Je vous fais grâce de l’historique des conquêtes depuis la première, en 1905, des diverses voies empruntées et des techniques employées.

Fast forward en 2017, alors que le grimpeur Alex Honnold a réussi l’ascension en free solo.  L’expression signifie pas d’ami, et puis pas de corde, d’anneaux, de crampons, de pitons, de poulies, rien que les quatre membres de l’athlète, ses 10 doigts et ses 10 orteils. (Je mentionne ces appendices car ils ont leur importance.) Le film qui rend compte de cet exploit, intitulé justement Free Solo, a remporté l’Oscar du meilleur documentaire.

Je l’ai loué l’autre soir sur iTunes.

free solo

On y voit Honnold suspendu au-dessus du vide dans la posture de l’étoile, les doigts cramponnés à des craques, à la merci de la plus petite crampe, du plus minuscule moustique, du plus léger éternuement.

À coté de ça, traverser une rue du Caire les yeux bandés ou fumer trois paquets par jour pendant 50 ans, comme risque, ça revient à passer l’après-midi sur le sofa à regarder des reprises du Temps d’une paix.

L’Oscar est sans doute bien mérité, car on constate sans peine qu’il faut être presque aussi bon que le grimpeur pour pouvoir le suivre, même armé de téléobjectifs et de drones. Les prises de vue sont à couper le souffle et les paysages, époustouflants.

Quant au héros, Alex, il est bizarre, pas super-sympa, probablement campé avec son Econoline quelque part sur le spectre de l’autisme.
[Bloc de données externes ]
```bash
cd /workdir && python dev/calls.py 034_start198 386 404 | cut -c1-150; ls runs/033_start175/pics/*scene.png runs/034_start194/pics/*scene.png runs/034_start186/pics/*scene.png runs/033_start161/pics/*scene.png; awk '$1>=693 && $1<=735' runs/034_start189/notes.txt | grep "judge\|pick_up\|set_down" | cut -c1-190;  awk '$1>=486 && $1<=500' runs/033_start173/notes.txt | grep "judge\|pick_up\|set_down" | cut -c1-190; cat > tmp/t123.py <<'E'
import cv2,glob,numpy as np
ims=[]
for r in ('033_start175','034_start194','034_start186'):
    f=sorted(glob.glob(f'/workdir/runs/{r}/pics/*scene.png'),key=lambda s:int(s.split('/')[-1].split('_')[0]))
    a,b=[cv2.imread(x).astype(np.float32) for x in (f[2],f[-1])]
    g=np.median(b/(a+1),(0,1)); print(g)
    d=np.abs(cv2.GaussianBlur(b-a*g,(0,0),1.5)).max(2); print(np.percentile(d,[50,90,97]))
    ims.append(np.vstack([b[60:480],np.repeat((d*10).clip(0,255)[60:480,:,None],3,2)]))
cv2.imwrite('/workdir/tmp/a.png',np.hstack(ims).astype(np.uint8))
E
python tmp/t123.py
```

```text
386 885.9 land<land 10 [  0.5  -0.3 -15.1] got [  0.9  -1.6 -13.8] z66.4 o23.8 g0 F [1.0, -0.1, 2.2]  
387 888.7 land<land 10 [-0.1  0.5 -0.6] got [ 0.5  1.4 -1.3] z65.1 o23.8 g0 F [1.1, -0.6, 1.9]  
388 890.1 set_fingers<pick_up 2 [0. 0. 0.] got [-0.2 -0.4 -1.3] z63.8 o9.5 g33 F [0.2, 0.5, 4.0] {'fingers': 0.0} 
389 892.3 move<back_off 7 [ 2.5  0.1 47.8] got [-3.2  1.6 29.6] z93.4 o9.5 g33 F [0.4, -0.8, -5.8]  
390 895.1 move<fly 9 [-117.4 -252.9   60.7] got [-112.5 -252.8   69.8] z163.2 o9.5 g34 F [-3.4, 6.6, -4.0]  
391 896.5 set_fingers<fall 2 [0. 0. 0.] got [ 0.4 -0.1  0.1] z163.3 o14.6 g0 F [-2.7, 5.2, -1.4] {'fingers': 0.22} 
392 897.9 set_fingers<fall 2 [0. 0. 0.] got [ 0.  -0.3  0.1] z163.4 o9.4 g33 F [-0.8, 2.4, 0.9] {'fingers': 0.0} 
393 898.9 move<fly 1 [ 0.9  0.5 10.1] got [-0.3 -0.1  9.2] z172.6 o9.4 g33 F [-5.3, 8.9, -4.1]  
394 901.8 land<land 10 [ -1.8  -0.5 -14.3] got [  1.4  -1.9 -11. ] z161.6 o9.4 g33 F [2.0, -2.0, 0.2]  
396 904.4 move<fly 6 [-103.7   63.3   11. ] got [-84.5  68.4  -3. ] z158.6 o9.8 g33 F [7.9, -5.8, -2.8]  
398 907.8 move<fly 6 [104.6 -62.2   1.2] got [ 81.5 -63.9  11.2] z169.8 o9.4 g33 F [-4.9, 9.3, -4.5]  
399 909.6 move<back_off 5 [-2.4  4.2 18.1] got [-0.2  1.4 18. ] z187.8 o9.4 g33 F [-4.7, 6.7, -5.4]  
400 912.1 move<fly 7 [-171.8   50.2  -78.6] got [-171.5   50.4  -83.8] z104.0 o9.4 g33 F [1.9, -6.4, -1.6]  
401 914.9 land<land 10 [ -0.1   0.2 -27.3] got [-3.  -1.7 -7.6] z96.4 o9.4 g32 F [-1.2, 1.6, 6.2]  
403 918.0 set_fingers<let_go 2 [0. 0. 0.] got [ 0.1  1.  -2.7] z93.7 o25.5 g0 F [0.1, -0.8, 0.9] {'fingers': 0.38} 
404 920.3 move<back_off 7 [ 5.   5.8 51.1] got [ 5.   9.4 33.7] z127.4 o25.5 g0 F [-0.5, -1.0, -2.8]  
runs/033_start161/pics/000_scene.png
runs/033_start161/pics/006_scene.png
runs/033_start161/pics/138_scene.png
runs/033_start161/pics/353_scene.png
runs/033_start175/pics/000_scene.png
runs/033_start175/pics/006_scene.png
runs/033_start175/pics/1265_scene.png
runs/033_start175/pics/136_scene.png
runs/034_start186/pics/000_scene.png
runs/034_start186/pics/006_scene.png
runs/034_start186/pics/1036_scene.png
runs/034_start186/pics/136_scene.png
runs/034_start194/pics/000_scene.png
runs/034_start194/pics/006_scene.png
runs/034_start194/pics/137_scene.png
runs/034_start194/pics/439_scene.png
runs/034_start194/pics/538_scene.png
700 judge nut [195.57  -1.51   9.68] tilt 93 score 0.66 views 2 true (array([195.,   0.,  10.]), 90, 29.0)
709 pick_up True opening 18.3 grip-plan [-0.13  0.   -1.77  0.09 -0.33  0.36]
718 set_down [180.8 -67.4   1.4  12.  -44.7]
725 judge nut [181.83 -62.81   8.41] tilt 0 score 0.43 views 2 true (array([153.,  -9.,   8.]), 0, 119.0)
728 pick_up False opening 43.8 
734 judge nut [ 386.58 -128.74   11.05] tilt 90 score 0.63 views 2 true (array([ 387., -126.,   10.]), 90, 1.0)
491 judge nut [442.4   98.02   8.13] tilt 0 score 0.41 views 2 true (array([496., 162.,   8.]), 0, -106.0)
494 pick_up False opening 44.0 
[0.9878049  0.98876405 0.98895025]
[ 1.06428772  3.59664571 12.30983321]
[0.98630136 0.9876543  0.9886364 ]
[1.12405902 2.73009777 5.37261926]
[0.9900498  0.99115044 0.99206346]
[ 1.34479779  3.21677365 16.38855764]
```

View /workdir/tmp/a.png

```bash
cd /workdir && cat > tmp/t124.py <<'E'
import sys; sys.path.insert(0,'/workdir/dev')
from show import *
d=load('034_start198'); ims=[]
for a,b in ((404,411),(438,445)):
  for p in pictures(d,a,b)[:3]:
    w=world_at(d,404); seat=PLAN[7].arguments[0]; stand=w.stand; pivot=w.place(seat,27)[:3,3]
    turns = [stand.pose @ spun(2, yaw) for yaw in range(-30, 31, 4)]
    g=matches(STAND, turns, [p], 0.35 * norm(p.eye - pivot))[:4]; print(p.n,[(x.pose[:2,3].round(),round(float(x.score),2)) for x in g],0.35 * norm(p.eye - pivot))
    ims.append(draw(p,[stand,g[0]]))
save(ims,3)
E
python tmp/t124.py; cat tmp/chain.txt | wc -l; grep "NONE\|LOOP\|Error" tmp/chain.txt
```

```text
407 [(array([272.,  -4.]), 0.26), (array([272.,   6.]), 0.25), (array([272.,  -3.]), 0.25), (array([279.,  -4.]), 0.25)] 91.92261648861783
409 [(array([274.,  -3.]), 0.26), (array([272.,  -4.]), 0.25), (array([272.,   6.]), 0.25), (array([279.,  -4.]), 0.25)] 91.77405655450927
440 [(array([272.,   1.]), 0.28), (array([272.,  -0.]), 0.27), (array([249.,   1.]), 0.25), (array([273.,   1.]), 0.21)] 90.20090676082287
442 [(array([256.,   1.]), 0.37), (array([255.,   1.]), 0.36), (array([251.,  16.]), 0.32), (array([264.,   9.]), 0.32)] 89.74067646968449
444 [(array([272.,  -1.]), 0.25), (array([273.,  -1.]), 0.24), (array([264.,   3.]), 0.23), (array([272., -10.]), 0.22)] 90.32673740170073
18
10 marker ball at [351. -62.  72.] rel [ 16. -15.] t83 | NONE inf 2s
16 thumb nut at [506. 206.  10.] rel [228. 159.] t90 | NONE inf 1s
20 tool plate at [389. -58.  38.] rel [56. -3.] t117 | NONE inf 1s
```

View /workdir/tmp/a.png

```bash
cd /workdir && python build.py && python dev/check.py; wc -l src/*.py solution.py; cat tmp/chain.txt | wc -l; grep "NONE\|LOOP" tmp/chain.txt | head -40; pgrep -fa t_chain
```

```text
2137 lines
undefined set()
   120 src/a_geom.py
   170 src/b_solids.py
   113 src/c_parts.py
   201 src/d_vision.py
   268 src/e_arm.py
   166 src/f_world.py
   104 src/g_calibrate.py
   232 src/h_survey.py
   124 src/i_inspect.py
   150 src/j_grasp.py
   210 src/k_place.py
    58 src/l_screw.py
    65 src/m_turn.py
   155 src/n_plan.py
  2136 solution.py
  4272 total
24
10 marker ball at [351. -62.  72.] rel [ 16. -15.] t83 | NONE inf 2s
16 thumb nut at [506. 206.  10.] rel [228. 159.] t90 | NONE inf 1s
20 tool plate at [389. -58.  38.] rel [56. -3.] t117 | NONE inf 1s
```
La personnalité d’Alex ne revêt pas une grande importance, néanmoins, et n’avait pas grand-chose à voir avec la grogne que je sentais sourdre en moi comme un p’tit geyser dans le parc de Yellowstone. Pshhht.Unknown

Je pensais à l’énergie que ça prend pour concocter un être humain pendant 280 jours d’affilée, l’éjecter du site de fabrication, le protéger contre la rougeole, Michael Jackson, les fake news et l’islamisme radical et lui inculquer la devise de Spike Lee: «Do the right thing».

Je pensais à la cruauté de El Capitan, qui a fait 30 morts depuis 1905, dont 5 depuis 2013 avec la complicité des médias sociaux.

Je pensais que dans une vie on perd des dizaines d’êtres chers, trop jeunes ou trop vieux, qu’on peut être frappé du soir au lendemain par une maladie rare, inexplicable et extrêmement douloureuse, ou encore contagieuse et explicable.

Je pensais que, contrairement à El Capitan, la vie est d’une extrême fragilité, et tout ce qui me venait à l’esprit et que je n’ai pas manqué de lancer vers l’écran de ma tivi, c’est:

P’tit crisse.

 

Arches

J’ai évoqué dans un de mes blogues précédents le parc national d’Arches, en Utah. (https://chroniquesdelatrumpeliedusud.wordpress.com/2018/04/13/la-trumpelie-de-louest/). Cet endroit figure parmi mon top ten au monde et jamais je ne saurai trouver les mots pour en chanter l’indicible beauté.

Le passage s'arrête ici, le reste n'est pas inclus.